Without getting into the details of the theory of parallelism, let us just mention that the optimal number of cores to use for a problem depends on many parameters. The parallel efficiency tends to be better for simulations on large domains, and it is favorably influenced by a good interconnecting network (actually, by a high ratio of communication speed over the computation speed of a core). In practice, the optimal number of cores must be determined empirically for a given problem and a given parallel machine. A value which tends to be easy to remember is the size of the sub-domain associated to each core when the program runs in an optimal regime. On a given home-grown cluster, the example program cavity3d was for example observed once to run at 75% efficiency when the per-core domain size (the total domain size divided by the number of cores) was approximately 20-by-20-by-20. Since then, this machine is associated with the “20-cube-rule”, by which it is easy to rapidly evaluate the optimal number of cores to be used for a given problem size.

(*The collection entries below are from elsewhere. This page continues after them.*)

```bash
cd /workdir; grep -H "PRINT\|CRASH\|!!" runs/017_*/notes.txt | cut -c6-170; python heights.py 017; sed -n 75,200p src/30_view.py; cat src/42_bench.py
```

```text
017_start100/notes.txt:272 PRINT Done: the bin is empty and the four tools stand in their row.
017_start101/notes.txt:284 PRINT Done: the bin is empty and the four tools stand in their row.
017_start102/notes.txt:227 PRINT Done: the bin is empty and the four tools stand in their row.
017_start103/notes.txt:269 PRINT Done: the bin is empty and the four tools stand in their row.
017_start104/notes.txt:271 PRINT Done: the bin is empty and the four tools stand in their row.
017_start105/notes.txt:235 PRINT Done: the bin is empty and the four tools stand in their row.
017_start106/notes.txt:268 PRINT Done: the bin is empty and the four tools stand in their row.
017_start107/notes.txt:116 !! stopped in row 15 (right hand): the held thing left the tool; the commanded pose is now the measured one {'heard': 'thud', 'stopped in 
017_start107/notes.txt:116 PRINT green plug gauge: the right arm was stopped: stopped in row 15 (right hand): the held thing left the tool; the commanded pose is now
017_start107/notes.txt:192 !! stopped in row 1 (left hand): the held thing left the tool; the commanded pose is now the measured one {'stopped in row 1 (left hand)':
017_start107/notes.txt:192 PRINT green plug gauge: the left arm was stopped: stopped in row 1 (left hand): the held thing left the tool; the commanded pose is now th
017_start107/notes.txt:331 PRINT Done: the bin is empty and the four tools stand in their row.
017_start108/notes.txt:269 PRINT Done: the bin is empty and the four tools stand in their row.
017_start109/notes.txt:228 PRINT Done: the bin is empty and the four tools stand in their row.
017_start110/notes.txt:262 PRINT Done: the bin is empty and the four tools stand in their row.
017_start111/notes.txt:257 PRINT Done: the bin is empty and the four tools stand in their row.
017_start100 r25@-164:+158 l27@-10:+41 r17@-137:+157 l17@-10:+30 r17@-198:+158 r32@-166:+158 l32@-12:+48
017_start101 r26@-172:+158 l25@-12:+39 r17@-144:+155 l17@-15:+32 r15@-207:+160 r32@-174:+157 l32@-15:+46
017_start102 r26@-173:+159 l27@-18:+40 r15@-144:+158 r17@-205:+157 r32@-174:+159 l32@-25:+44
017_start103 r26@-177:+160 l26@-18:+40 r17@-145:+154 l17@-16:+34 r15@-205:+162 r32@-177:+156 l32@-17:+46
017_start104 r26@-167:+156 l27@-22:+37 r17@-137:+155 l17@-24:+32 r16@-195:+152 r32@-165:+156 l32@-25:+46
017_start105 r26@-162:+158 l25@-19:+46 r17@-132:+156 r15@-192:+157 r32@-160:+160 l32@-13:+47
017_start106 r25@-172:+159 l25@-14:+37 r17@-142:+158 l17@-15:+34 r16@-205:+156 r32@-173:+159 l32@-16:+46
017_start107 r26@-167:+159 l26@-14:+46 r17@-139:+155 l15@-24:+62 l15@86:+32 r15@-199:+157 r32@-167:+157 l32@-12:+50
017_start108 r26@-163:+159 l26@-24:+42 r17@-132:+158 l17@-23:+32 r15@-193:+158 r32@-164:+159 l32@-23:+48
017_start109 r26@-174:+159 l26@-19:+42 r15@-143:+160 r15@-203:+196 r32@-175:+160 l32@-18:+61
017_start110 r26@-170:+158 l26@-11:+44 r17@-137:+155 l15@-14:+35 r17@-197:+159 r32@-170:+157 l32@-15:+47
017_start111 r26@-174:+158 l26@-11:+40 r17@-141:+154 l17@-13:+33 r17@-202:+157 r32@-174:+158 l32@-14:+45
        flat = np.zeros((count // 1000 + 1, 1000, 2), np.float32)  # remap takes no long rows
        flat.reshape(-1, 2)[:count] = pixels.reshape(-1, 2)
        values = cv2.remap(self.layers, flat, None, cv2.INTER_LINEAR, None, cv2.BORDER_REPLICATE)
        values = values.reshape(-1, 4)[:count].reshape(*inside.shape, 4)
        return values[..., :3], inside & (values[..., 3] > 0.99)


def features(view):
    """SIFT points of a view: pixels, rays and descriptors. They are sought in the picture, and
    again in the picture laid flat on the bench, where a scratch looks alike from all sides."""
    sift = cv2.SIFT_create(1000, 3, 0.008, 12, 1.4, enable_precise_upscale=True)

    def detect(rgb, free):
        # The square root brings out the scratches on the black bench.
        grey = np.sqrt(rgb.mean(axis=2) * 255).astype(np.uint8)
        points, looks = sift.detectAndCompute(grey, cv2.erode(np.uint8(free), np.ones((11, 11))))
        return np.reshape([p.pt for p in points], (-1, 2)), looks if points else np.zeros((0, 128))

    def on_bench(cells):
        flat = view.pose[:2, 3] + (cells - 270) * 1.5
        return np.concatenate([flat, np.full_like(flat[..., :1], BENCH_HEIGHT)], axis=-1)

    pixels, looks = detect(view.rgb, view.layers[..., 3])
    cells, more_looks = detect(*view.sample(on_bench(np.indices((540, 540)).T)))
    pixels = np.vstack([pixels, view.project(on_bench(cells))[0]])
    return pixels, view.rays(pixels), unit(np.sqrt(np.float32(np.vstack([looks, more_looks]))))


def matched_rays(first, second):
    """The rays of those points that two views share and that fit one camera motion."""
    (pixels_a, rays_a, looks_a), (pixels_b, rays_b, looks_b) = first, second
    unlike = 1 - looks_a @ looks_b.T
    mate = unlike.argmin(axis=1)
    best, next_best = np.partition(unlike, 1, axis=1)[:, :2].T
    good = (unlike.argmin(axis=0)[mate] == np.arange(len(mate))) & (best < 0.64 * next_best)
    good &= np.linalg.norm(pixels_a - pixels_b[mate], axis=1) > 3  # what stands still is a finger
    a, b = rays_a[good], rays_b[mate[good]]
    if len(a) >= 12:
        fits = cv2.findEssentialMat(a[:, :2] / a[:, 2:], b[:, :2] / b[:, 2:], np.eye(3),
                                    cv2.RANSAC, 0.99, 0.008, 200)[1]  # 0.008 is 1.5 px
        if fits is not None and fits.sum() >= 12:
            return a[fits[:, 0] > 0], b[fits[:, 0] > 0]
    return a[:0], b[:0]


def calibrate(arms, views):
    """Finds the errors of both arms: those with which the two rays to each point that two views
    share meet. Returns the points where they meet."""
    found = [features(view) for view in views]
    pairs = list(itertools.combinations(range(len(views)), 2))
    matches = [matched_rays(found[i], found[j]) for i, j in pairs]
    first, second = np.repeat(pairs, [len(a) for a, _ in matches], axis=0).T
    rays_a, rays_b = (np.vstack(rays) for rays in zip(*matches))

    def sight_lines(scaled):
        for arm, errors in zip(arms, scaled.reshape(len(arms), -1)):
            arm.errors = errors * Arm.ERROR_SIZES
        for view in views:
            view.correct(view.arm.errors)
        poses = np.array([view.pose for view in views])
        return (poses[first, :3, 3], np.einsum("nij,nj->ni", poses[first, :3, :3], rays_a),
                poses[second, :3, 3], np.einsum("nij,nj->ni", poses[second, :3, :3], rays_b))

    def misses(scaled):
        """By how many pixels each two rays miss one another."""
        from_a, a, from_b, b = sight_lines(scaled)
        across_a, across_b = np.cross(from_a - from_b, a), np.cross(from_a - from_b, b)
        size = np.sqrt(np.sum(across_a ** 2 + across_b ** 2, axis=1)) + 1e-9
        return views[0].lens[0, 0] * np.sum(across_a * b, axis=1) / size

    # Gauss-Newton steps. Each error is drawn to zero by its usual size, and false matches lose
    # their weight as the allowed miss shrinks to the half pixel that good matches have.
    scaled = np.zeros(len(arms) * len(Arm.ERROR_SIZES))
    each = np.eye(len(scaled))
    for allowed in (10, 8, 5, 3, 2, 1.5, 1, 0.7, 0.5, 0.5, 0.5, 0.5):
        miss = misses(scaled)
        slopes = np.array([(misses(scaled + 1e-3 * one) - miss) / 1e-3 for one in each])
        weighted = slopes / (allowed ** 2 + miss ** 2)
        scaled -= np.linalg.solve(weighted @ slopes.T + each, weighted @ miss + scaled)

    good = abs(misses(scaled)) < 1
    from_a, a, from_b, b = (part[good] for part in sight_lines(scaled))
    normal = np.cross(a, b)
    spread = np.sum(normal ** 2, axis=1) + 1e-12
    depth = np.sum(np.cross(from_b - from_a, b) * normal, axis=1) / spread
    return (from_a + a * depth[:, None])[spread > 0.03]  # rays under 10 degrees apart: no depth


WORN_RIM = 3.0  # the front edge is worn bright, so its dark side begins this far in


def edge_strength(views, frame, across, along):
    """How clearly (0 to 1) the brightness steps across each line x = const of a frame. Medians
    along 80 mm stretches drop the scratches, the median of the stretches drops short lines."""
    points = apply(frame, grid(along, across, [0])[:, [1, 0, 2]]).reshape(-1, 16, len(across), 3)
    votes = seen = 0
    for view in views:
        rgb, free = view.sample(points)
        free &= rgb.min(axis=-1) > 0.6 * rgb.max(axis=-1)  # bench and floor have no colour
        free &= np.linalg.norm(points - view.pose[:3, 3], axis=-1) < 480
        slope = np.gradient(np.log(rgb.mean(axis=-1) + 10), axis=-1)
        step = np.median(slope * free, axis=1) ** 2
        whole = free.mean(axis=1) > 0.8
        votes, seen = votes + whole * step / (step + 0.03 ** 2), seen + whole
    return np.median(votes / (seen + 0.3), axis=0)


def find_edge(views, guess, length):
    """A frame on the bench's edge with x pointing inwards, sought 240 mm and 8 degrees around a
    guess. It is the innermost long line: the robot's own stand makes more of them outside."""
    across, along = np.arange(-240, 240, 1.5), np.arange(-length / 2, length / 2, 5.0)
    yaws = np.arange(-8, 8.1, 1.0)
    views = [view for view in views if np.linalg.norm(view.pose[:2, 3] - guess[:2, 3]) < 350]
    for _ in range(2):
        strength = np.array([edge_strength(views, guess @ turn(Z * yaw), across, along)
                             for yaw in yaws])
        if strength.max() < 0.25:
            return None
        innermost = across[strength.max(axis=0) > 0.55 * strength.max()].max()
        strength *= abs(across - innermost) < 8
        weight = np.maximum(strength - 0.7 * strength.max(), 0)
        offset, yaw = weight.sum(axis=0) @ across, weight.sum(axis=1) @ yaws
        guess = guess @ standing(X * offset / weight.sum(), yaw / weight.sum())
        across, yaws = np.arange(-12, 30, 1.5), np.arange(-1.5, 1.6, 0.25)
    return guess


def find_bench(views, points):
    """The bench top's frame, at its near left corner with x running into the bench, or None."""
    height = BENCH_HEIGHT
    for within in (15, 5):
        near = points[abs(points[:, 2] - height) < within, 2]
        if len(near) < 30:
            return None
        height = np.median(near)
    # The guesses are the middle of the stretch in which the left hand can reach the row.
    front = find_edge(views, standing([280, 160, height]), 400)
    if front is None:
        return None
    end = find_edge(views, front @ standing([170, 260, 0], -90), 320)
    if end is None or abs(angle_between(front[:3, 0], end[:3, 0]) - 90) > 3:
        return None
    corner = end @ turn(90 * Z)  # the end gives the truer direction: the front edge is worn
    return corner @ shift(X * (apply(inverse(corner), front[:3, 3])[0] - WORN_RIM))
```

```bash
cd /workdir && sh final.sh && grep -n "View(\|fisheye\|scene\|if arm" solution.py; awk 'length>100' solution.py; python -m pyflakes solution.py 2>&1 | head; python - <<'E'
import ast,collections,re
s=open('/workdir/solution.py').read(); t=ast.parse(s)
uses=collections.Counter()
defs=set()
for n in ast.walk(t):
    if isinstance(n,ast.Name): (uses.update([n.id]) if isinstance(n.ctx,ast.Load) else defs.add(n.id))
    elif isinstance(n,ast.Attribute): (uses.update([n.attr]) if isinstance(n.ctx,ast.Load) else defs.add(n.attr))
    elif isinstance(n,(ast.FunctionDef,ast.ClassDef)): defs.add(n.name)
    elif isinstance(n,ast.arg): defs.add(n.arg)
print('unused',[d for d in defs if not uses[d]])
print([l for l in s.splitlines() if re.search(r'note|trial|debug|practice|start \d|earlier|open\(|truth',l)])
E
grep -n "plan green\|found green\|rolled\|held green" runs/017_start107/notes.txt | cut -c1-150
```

While intense efforts where invested to obtain an excellent parallel efficiency in Palabos, there is still room for improvement. Currently, one of the most severe bottlenecks appears to be given by input/output operations. For both input and output, the data is always transferred through one of the cores. These operations are therefore non-parallel: they are not faster, or only marginally faster on many cores than on a single core. While this is something one can live with on smaller parallel machines with a few hundred cores, it tends to become problematic on thousand-core hardware were input/output operations can dominate the overall execution time of a program. Parallel input/output is therefore one of the most important features which needs to be implemented in a near future.